Thai Green Chicken Curry Boat    
       
 

 

Ingredients:

12 slices of Gardenia Hi Calcium Milk Bread

200g skinless chicken breast, cut into cubes

2 small round eggplants, diced

1 small red pepper, diced

1 small carrot, diced

2 rings canned pineapple, diced

150g green curry paste

2 tbsp water

½ cup low fat milk

4 kaffir lime leaves

2 tbsp sugar

2 tbsp corn oil

Thai Green Mango Salad

250g green mango, shredded

50g onion, shredded

2 tbsp unsalted roasted peanuts, chopped

1 tbsp small dried shrimp, chopped

2 chilli padis (optional), chopped

1 tbsp fish sauce

3 tbsp lime juice

3 tbsp honey

 

Cooking Method:

1. Cut each slice of Gardenia Hi Calcium Milk bread into an oval shape.

2. Heat corn oil in a non-stick pan, add in green curry paste and stir fry for about one minute or until fragrant.

3. Add in chicken cubes, eggplants, red pepper, carrot, pineapple and kaffir lime leaves, stir-fry until curry is cooked. Add water if needed.

4. Add in low-fat milk and remove from heat.

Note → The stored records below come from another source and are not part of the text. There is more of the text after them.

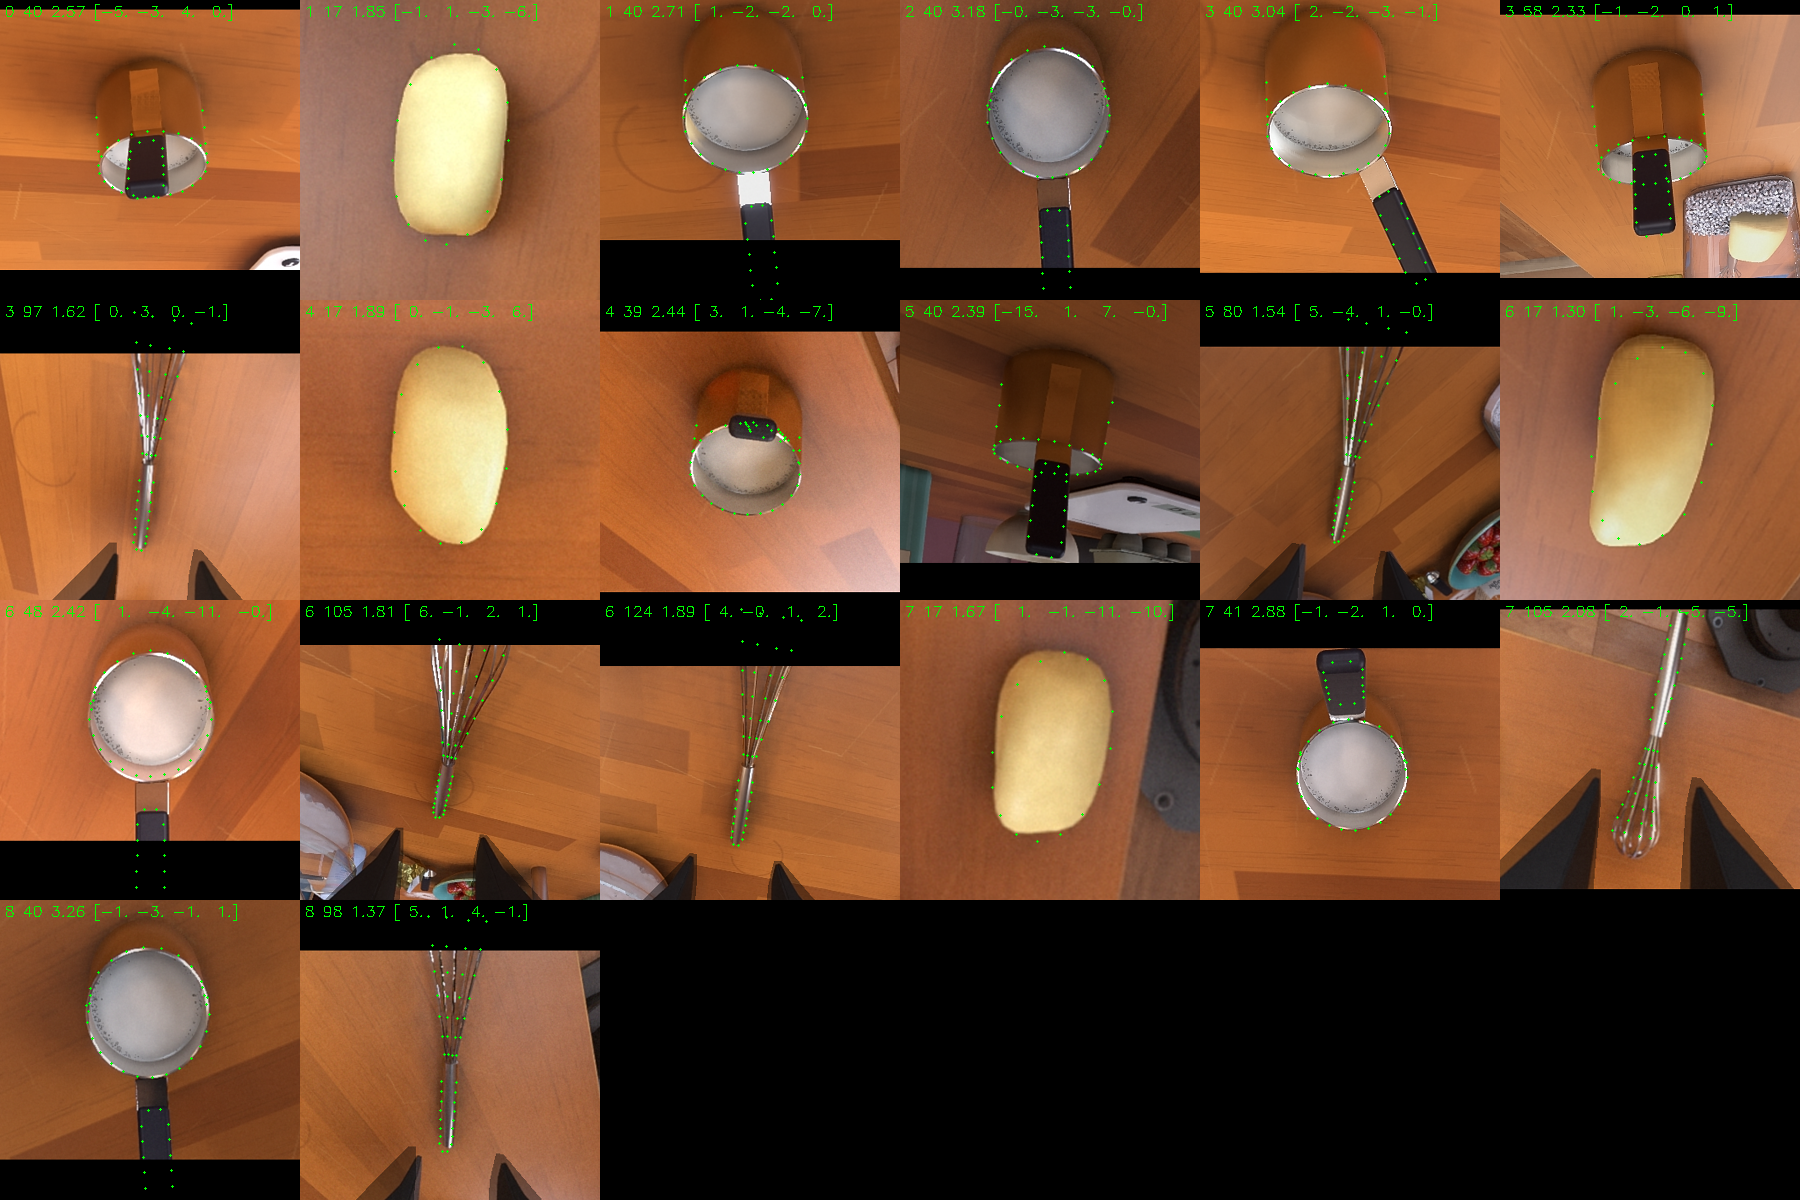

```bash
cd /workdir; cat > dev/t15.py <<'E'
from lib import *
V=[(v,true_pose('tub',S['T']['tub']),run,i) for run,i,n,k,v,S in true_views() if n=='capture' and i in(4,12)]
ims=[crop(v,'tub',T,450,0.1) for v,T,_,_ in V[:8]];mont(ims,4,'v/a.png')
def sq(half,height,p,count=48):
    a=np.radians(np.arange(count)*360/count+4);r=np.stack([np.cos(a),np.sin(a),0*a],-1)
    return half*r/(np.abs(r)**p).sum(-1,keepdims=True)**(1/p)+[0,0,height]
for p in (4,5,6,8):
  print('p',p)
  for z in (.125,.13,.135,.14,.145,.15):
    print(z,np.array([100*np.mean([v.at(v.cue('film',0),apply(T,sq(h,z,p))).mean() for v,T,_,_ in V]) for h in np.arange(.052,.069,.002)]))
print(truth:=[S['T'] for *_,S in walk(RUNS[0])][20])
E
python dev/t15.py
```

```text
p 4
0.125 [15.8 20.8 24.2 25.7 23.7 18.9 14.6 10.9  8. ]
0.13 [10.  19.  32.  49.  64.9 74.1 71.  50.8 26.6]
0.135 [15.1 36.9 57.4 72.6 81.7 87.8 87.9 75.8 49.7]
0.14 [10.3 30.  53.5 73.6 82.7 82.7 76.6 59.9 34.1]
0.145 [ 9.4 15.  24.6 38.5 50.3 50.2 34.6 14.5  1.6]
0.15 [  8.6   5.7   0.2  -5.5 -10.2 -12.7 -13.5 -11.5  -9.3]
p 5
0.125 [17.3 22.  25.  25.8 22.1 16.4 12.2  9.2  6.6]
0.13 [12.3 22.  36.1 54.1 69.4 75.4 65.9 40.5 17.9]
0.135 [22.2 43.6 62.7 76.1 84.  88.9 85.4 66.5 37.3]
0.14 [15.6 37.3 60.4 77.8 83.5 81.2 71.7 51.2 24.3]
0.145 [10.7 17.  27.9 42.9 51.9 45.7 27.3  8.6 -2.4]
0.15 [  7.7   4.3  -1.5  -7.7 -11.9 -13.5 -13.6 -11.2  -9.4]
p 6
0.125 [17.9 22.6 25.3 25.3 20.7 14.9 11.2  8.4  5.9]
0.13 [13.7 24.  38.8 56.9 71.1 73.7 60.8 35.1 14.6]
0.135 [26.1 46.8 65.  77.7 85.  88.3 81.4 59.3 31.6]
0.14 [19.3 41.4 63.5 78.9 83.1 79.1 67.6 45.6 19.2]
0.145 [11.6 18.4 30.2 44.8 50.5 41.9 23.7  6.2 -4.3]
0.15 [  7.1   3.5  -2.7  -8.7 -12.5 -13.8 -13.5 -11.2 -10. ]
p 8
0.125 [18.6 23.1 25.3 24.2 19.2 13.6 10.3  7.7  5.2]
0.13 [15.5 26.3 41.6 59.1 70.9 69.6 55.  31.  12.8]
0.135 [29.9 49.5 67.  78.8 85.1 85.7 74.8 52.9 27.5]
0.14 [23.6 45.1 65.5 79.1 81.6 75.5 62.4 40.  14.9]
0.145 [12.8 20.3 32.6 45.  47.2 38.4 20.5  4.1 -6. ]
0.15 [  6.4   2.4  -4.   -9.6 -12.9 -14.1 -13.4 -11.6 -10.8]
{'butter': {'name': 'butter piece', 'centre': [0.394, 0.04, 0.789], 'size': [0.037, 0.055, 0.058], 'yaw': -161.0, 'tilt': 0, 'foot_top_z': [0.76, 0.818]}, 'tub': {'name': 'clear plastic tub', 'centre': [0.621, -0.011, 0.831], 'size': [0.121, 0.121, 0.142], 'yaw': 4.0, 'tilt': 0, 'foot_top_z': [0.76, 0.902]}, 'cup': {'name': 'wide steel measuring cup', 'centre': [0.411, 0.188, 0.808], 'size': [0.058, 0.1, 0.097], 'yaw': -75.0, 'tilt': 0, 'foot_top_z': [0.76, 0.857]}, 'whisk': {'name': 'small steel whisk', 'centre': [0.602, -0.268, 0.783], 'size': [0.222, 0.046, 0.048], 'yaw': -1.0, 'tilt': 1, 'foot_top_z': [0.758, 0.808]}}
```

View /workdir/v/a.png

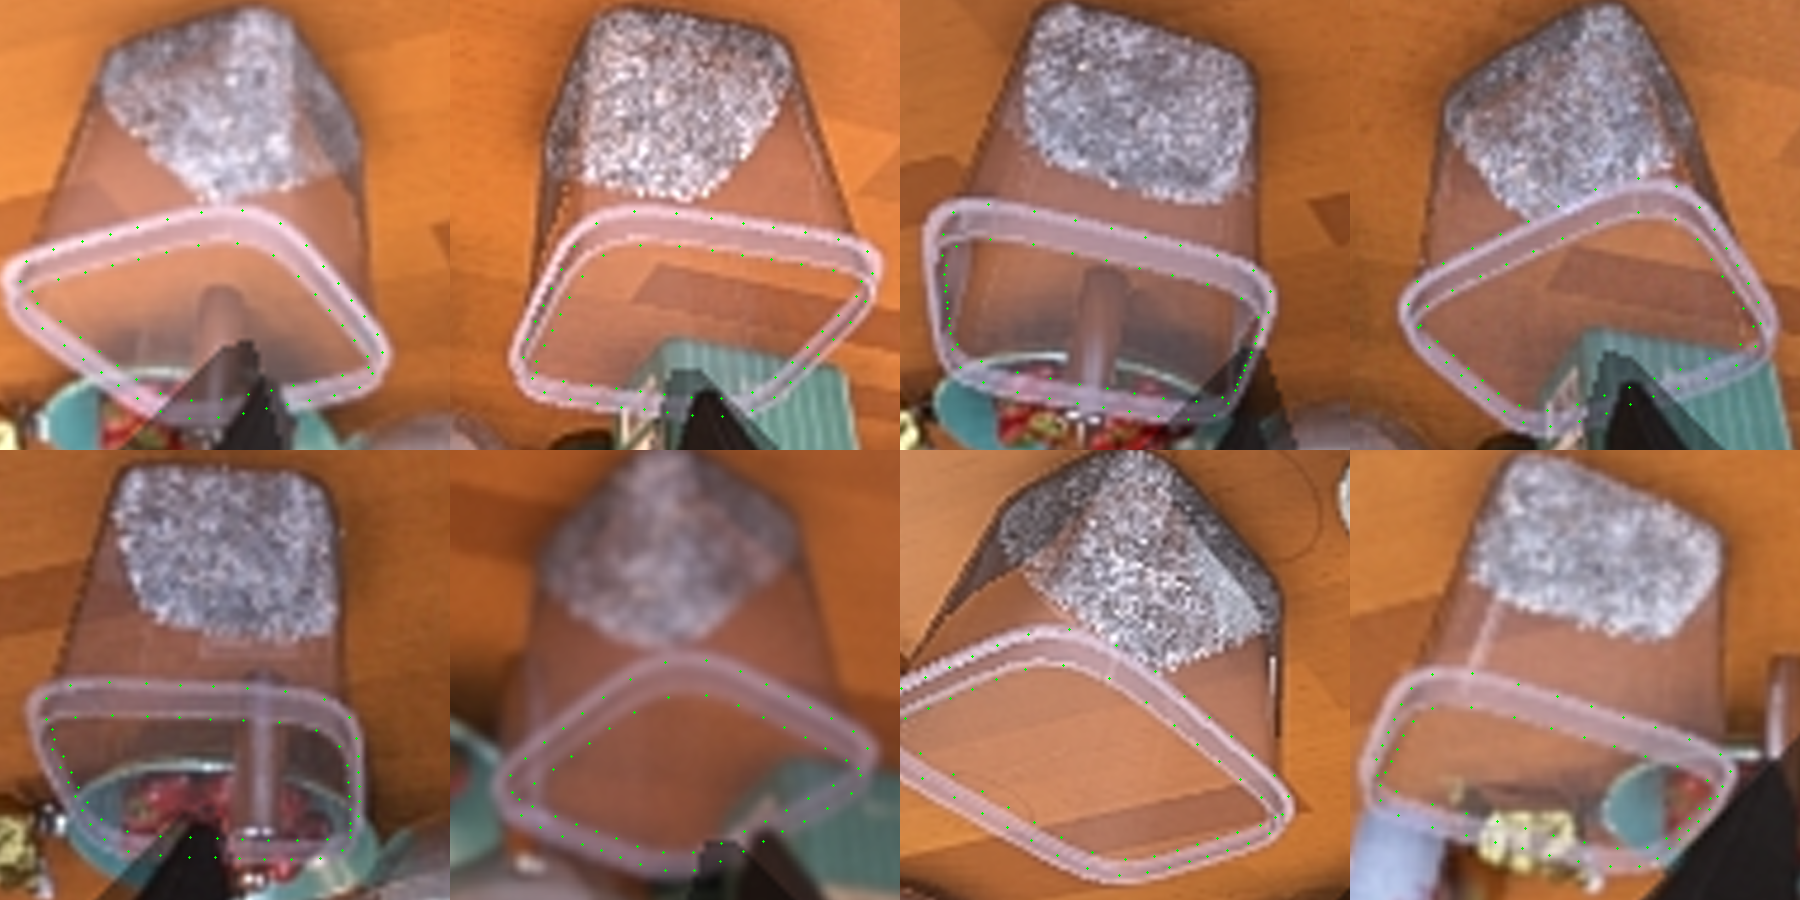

5. Place 1/12 of Thai green chicken curry on each slice of bread. Repeat for all bread slices.

Thai Green Mango Salad

1. Mix fish sauce, lime juice and honey to make dressing.

2. Place mango and onion onto a salad bowl.

3. Pour dressing onto the salad and mix well.

4. Top with peanuts, dried shrimp, chilli padis (optional) and mix.

5. Serve with Thai Green Chicken Curry Boat.